Professor Tavneet Suri conducted a randomized experiment on the economics of a new high-yield rice to learn more about addressing this glaring issue. She found the hunger season could potentially be shortened, and yields increased for the adopters of this technology, mitigating the adverse effects of this lengthy period of starvation.
Suri, a development economist and the Maurice F. Strong Career Development Professor in Applied Economics at MIT Sloan, serves as scientific director for Africa in the Abdul Latif Jameel Poverty Action Lab (J-PAL) and co-chair of the J-PAL Agriculture program.
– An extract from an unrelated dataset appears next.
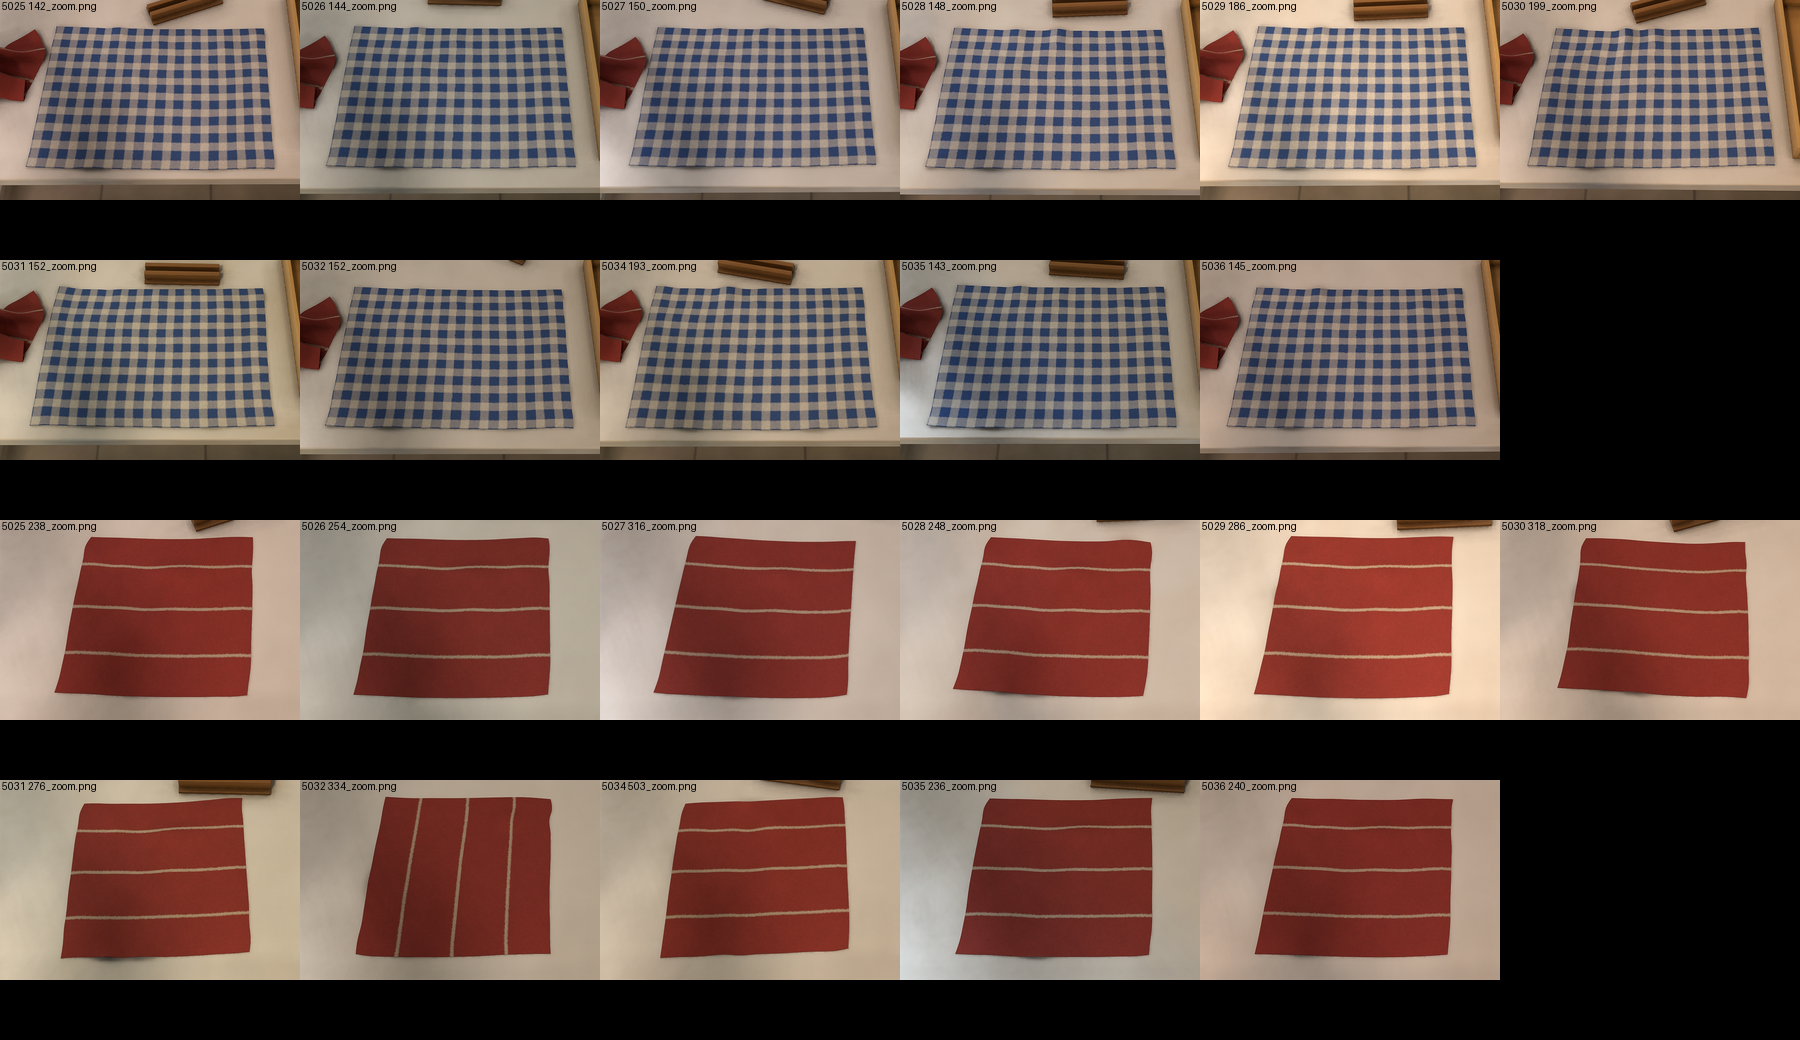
She and J-PAL executive director Rachel Glennerster conducted an experiment—designed like a clinical trial in medicine—which tested the adoption and impact of a new kind of rice known as NERICA (New Rice for Africa). NERICA combines the high-yield properties of Asian rice with the resilience of African rice, which is known for resistance to drought and disease. The experiment tested mechanisms that could encourage farmers to try NERICA, such as subsidies to purchase seed, training in new cultivation methods, and information about how its adoption might affect agricultural and health outcomes.
“Initially we thought NERICA’s shorter growing season could produce two rice harvests, or that a higher yield would give farmers more rice to sell and increase their overall economic situation,” Suri says. “But that was not quite the case. We found instead a profoundly simple outcome. The duration from planting to harvest decreased from 130 days for traditional rice, to 100 days for NERICA. By coming in four weeks earlier and producing a higher yield, the hunger season was reduced. Families had more food, they could eat more consistently through the year, and their children’s nutrition improved.
“The effects were striking. As an economist, I look for causality. This is one of the first studies of its kind, using a randomized control trial to quantitatively show how an agricultural technology affects child nutrition.”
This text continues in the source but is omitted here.